When all that done, my evening started by listening to Frank Turner (whom I have discussed my love for in a dedicated blog post) livestream whilst I ate dinner and washed up. I ended the evening by editing an upcoming blog post, or maybe it will have been released by the time you see this (I won’t tell you which post, no spoilers here).


And sooooooooooooooooo we hit Friday, after the usual wake up, coffee, breakfast and house pick up routine, I started my day with blogging tasks. This meant updating the views statistics and updating my brand-new landing page. I also requested some feedback on a possible publication date and promotion strategy for the blog post I’d edited the previous day. I then followed up on some work I was doing on my  Instagram earlier in the week by continuing to edit my captions to match up with the new strategy I am trying. I also took another photo for this blog post.

Then it was time to switch tack and focus on the job hunt. This, as usual, meant going through my flagged alerts and applying for relevant roles. It also meant replying to emails and making enquiries for those roles where I needed more information. I also photographed some extra documents needed for a specific job application and sent them over to the relevant person, as well as organising some documents ready for a meeting on Monday morning.

Of course, I also did the boring stuff like washing up, showering, paying my electricity bill (which is my only non-direct debit and therefore the only bill I have to REMEMBER to pay) and updating the  shopping order I had set up yesterday.


IT’S THE WEEKEND.  So of course I woke up late. I did SET a 9:30 alarm, but I switched it off since I don’t tend to sleep very well and figured I could do with catching up. That meant that I woke up a little before midday, I then completed some surveys on the survey apps I use for extra cash, before having my coffee and “breakfast” (can you call it breakfast if it’s after midday?). I then went through the house pick up routine, which included putting away the stuff I washed up last night. I then washed up the things from breakfast and cleaned the bathroom (something I do weekly) whilst I left the washing up to dry. Once the bathroom was clean and the washing up at least drier, I finished drying up and put everything away, before cleaning the kitchen (again a weekly occurrence) once everything was clear.

Then it was time for the email alert check for new jobs I could apply for, unfortunately there were no new applications I could make this time. I then threw myself into blog promotion on social media for a little while and started hunting for Christmas gift ideas (kind of important now it’s nearing the middle of November.

Anyone who knows me knows that Saturday night is fight night with the UFC event on every weekend, and this Saturday was no different. I ordered my (now near obligatory) takeaway and  worked on another upcoming blog post whilst I waited for it to arrive. Once that had arrived and been eaten I made my fight night caffeine (yes I said caffeine, these events finish at around 3am at the earliest) and sat down to enjoy the fights, but not before taking a picture for my Instagram and this blog post. I also made notes on the content for this blog post in between fights.

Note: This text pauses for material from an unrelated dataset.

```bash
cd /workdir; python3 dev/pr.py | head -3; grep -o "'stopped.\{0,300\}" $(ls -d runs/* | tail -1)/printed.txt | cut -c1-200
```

Post Fights Sunday  is always a little slower due to the late finish of the fights. I obviously started my day with breakfast and coffee and house pick up. Then I took the bins out and hoovered and polished (something I do fortnightly rather than weekly like the other cleaning, mostly because hoovering is a pain in the butt). Then it was back to job hunting and the cycle of checking my emails for job alerts and making applications for relevant roles. Then I moved onto blog tasks, which on this day included updating the views statistics and reading a post which was recommended by a fellow blogger. I also managed to finish writing that blog post I started whilst waiting for my fight night takeaway to arrive the previous night (a little advanced warning: that post turned into quite the essay!).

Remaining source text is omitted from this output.